ASL Salerno, 110 interventi con il robot a Nocera: obiettivo 250 nel 2025
Centodieci interventi in undici mesi e un target di 250 procedure per il 2026. È il bilancio dell’attività di chirurgia robotica dell’ASL Salerno presso il PO “Umberto I” di Nocera Inferiore, dove la piattaforma è entrata in funzione il 26 febbraio 2025.
Nel dettaglio, su 110 interventi complessivi, 80 (73%) sono stati eseguiti dalla UOC di Urologia diretta da Roberto Sanseverino; 17 (circa il 15%) dalla UOC di Ginecologia guidata da Carlo Carravetta; 13 (12% circa) dalla Chirurgia Generale di Nocera e dalla Chirurgia Oncologica di Pagani, dirette rispettivamente da Renato Meccariello e Antonio Miro.

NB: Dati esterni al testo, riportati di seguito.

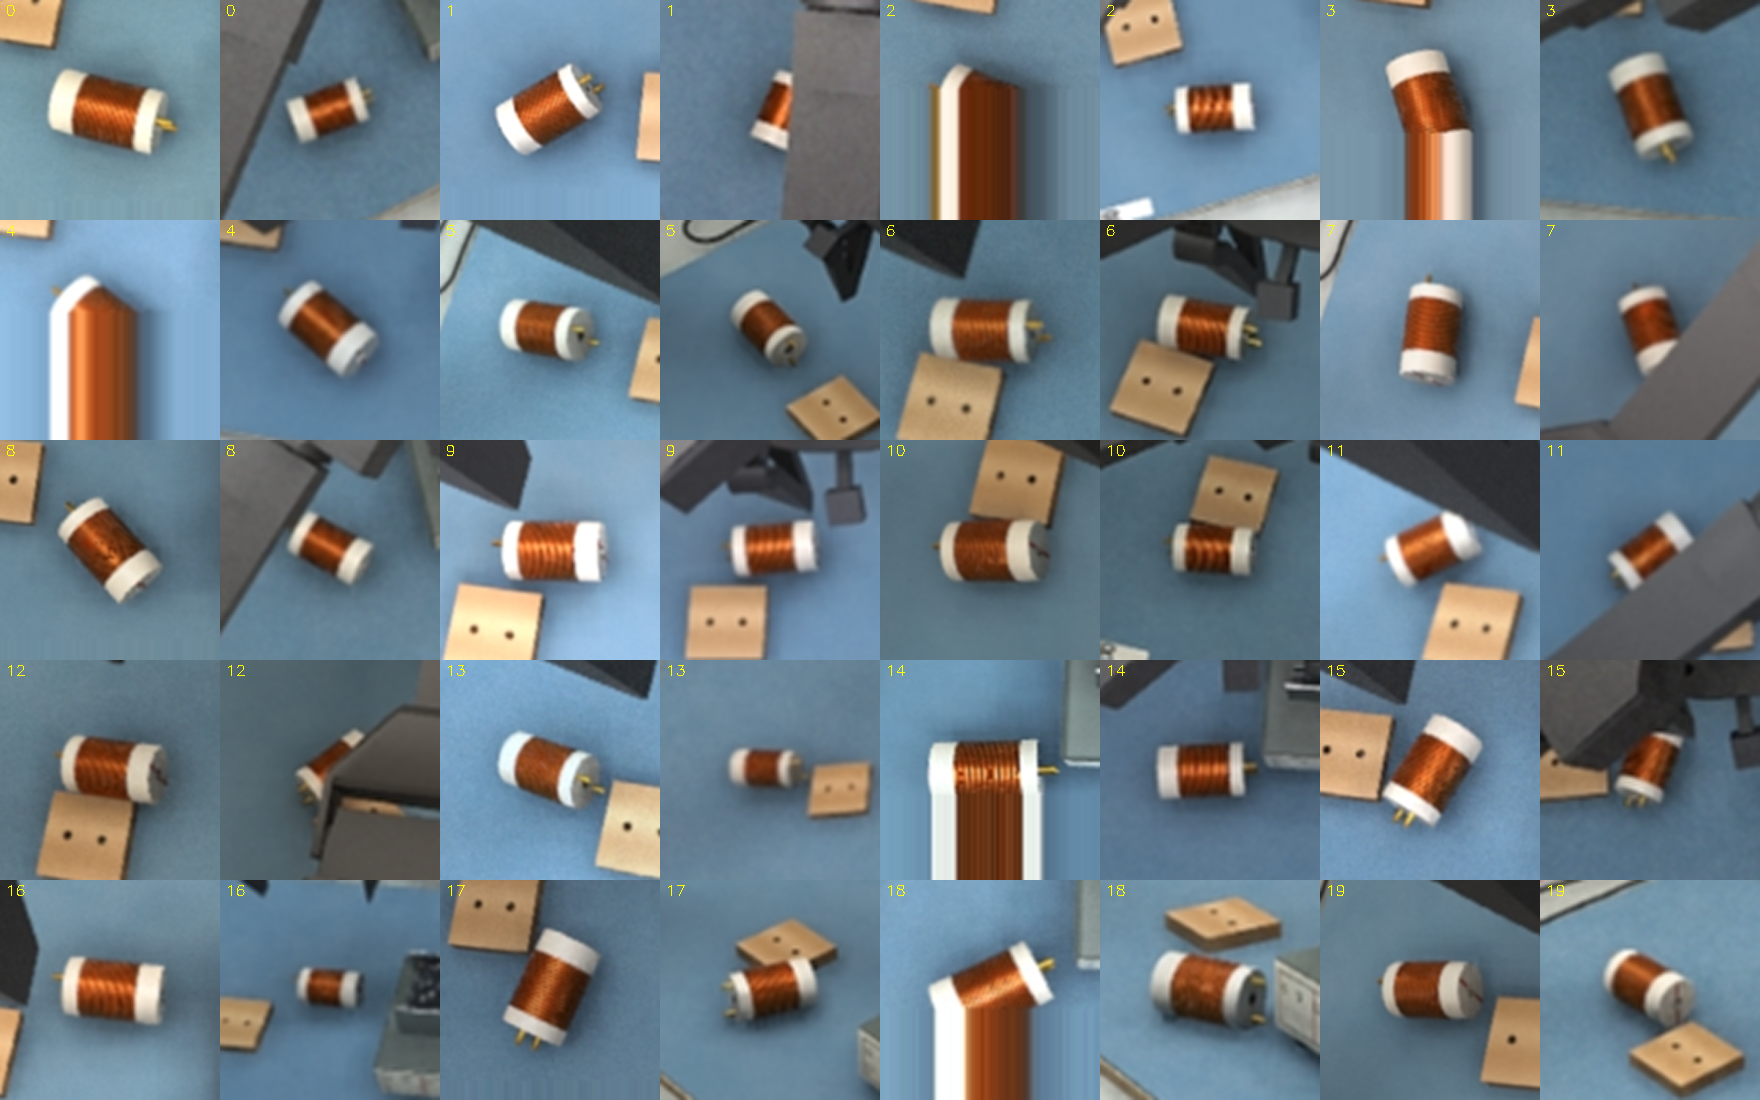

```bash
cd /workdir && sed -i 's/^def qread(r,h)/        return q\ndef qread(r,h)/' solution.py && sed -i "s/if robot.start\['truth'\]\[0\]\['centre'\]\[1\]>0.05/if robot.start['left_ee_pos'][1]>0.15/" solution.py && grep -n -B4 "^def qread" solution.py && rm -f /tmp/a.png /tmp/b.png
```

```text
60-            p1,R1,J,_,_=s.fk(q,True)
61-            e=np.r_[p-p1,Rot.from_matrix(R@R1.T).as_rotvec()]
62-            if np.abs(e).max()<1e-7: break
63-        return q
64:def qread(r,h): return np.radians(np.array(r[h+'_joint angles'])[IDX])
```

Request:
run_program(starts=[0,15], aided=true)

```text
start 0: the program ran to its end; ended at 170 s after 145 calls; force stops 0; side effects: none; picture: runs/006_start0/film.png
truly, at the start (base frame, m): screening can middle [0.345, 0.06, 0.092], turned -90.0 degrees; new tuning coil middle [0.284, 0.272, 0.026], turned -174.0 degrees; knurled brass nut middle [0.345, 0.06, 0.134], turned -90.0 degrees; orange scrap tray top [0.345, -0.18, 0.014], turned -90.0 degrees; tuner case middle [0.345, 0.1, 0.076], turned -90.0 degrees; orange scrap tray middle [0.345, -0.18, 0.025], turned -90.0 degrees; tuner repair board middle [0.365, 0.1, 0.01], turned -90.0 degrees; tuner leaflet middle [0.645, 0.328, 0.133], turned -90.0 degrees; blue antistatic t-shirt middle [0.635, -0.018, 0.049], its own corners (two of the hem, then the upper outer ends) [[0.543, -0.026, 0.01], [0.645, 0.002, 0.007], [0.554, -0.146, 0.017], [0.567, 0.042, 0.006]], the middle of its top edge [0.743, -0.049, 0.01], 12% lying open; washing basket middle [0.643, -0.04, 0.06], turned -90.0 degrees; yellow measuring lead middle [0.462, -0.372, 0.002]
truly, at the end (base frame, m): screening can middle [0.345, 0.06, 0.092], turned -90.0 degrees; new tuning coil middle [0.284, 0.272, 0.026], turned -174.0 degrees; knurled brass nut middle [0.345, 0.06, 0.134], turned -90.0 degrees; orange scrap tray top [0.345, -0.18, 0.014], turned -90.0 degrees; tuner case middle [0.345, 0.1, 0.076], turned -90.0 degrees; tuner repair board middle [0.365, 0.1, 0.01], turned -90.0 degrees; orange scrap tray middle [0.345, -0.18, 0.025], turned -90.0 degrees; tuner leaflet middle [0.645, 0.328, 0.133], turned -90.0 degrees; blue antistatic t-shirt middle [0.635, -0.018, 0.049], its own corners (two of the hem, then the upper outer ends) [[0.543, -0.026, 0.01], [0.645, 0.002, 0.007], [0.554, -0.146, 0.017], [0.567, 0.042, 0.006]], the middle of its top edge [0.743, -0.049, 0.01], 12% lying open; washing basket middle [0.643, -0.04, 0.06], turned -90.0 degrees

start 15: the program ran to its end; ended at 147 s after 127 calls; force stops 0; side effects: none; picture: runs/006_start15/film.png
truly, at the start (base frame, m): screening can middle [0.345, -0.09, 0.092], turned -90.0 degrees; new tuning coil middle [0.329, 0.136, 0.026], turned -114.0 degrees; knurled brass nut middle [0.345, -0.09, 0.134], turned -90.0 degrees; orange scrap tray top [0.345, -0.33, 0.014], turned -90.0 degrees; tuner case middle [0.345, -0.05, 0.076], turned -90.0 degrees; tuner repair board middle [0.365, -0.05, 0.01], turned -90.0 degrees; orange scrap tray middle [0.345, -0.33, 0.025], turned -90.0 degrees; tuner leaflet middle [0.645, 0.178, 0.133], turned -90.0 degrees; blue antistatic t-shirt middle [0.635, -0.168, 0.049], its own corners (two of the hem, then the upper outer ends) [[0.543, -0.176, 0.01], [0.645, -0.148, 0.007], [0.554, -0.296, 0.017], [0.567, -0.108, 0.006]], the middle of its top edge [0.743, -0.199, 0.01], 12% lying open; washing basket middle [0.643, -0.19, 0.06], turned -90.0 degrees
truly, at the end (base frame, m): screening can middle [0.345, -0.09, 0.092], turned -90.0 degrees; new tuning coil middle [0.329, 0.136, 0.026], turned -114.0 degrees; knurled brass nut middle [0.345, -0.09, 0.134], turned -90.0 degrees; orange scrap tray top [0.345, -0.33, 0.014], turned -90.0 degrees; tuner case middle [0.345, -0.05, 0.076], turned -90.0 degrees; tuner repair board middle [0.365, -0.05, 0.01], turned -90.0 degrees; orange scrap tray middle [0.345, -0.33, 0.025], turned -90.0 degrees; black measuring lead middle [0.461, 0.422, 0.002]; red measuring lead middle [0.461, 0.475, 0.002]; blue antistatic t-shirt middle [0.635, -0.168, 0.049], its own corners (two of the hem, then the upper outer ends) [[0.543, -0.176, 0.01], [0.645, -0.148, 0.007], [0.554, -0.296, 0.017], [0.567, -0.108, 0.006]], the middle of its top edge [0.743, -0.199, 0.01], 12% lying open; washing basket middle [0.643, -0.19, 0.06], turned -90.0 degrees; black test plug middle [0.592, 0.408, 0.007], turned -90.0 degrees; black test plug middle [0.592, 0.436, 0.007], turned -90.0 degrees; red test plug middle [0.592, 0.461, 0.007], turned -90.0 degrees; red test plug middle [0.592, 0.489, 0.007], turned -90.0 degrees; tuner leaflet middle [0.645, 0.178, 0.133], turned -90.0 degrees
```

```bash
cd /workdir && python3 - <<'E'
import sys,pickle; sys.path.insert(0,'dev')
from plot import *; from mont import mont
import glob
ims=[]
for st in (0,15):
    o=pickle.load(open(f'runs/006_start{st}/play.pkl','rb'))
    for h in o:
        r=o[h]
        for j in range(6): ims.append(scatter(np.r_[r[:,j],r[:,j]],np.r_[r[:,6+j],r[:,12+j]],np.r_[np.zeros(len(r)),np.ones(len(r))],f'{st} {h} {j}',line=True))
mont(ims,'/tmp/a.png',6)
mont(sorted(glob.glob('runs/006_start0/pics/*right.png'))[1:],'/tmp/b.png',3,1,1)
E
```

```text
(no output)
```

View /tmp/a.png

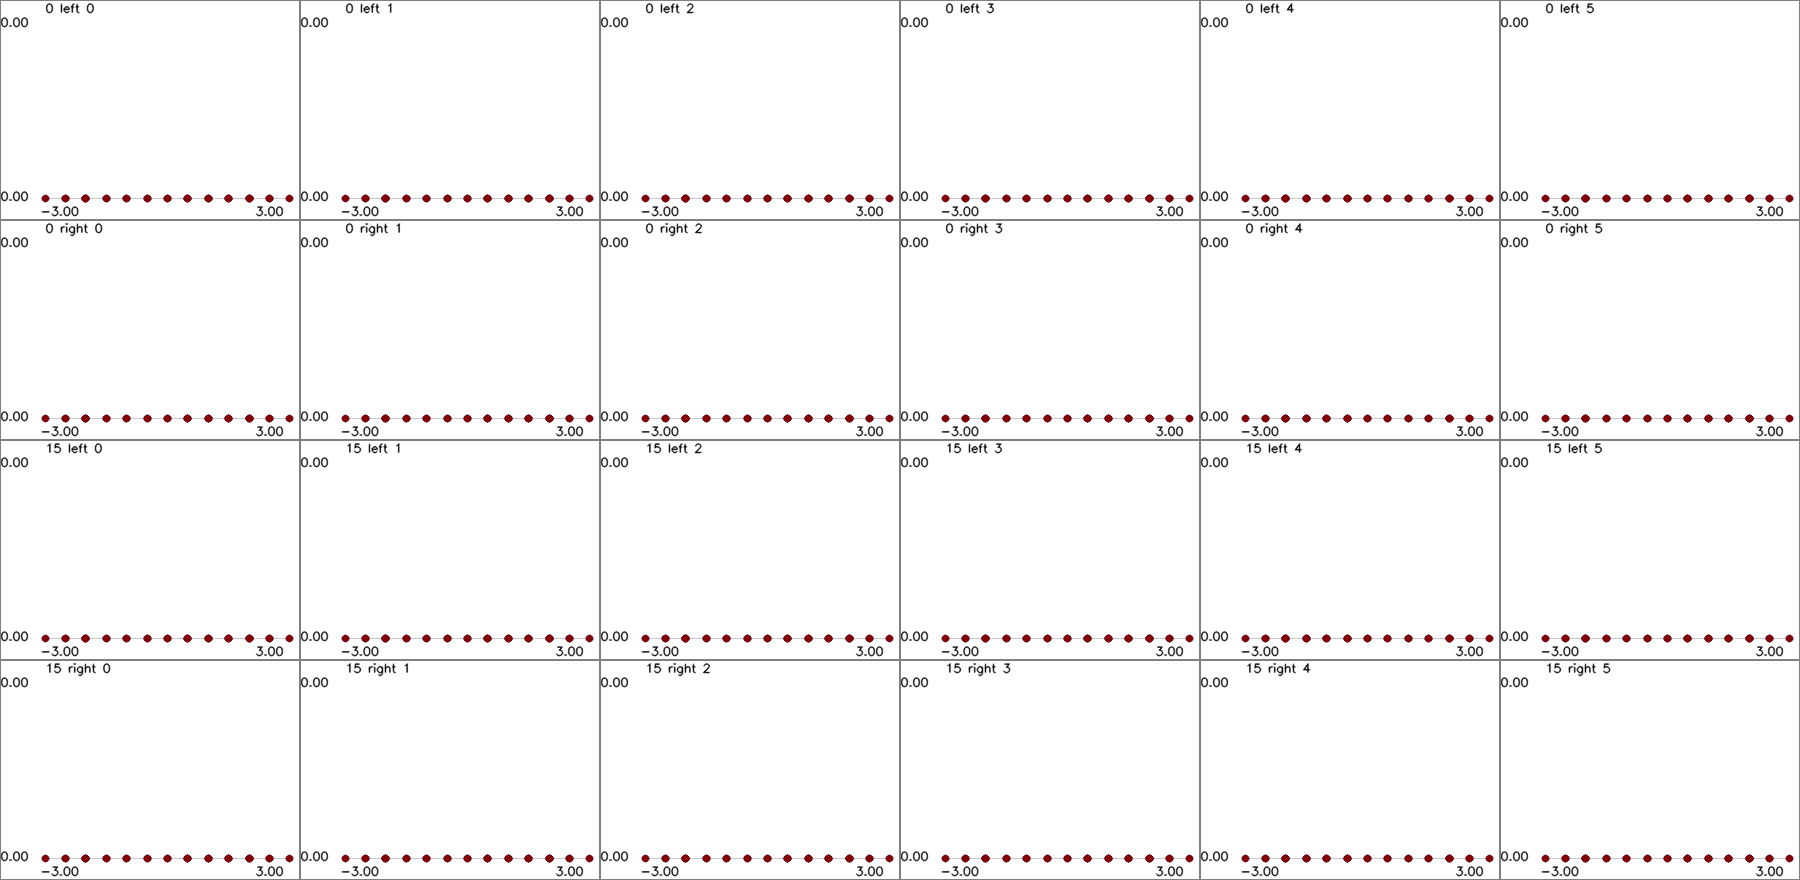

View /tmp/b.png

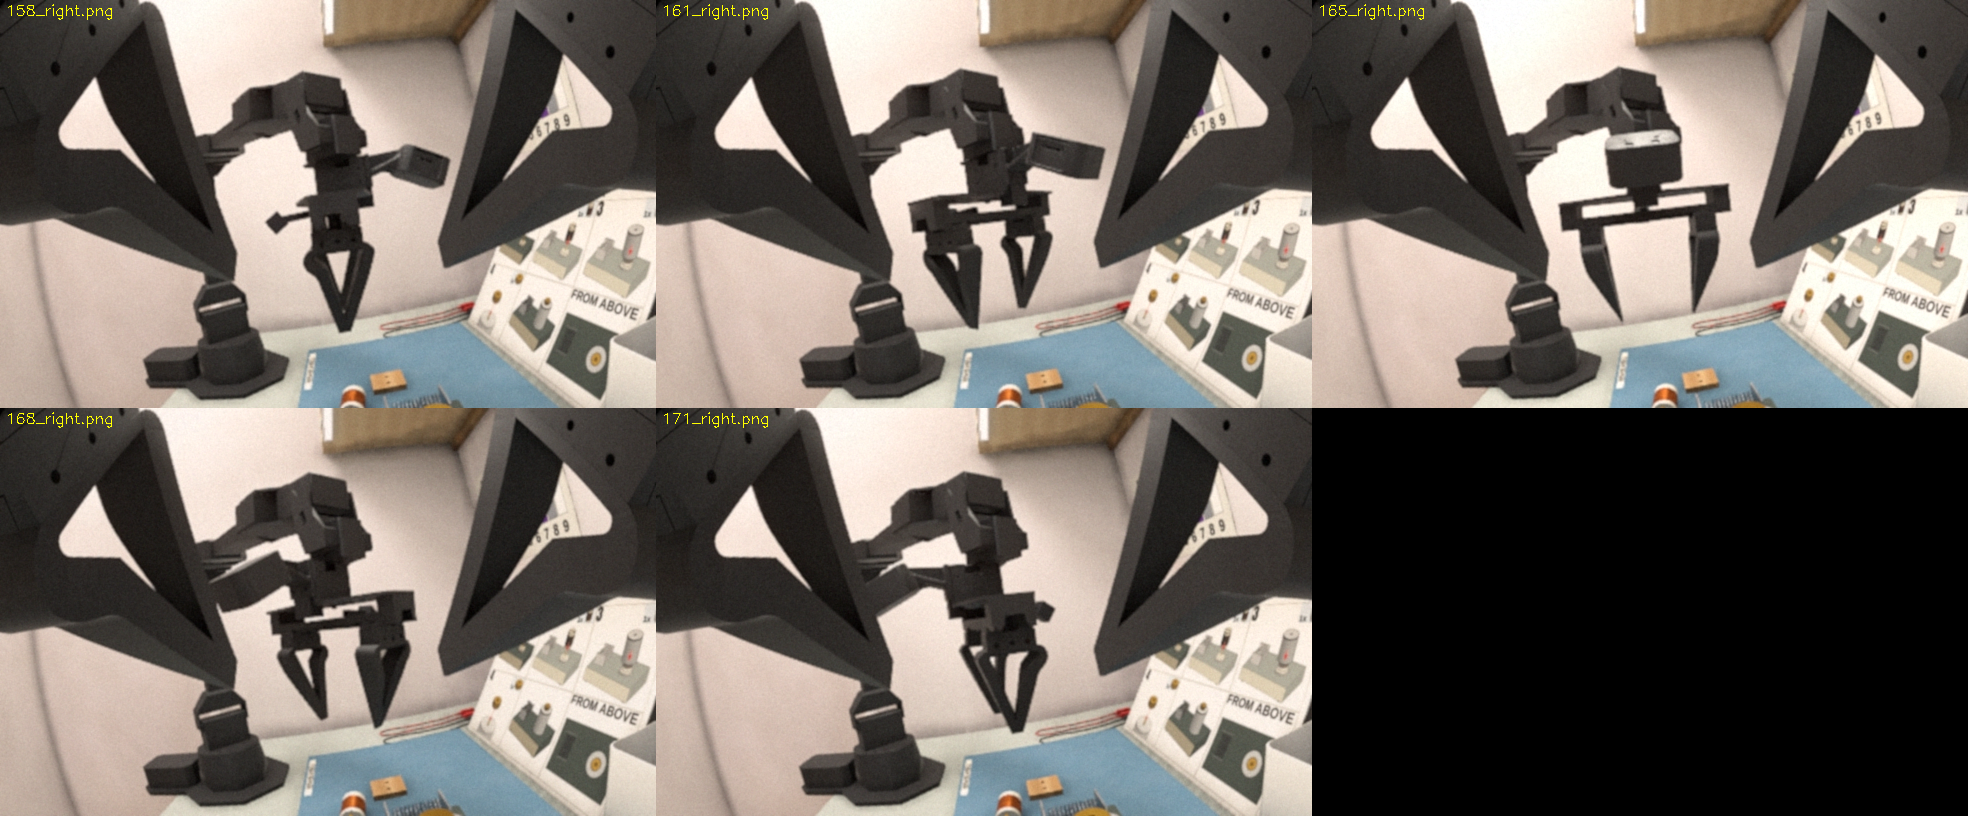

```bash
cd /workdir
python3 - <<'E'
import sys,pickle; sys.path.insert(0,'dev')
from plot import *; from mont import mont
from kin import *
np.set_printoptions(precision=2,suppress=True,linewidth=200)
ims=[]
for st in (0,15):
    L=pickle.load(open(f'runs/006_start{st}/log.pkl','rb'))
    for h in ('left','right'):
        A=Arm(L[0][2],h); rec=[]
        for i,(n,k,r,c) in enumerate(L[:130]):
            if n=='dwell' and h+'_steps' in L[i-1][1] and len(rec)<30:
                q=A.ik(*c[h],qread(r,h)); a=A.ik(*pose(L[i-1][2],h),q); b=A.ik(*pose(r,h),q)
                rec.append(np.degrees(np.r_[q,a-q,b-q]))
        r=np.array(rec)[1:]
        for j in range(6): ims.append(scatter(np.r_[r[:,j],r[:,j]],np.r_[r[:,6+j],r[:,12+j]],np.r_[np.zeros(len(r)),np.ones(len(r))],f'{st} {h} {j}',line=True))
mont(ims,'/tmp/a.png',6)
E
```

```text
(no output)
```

La metodica, introdotta a fine 2023 con il sistema Da Vinci Surgical System, rappresenta una tecnica mini-invasiva che consente al chirurgo di manovrare a distanza bracci robotici dotati di strumenti miniaturizzati tramite una console con visione 3D ingrandita. Tra i benefici, maggiore precisione e un recupero post-operatorio più rapido grazie a incisioni di minore entità e a un ridotto trauma tissutale rispetto alla chirurgia tradizionale.
I risultati – sottolinea l’azienda sanitaria – sono stati possibili anche grazie al supporto del Servizio di Anestesia e Rianimazione, con personale formato e dedicato, e alla collaborazione del comparto sanitario e dei ferristi specializzati.
Alla luce della crescente domanda, in particolare per le procedure urologiche, il direttore Sanseverino ha fissato l’obiettivo di raggiungere quota 250 interventi nel 2026, mantenendo l’attuale distribuzione tra le diverse unità operative.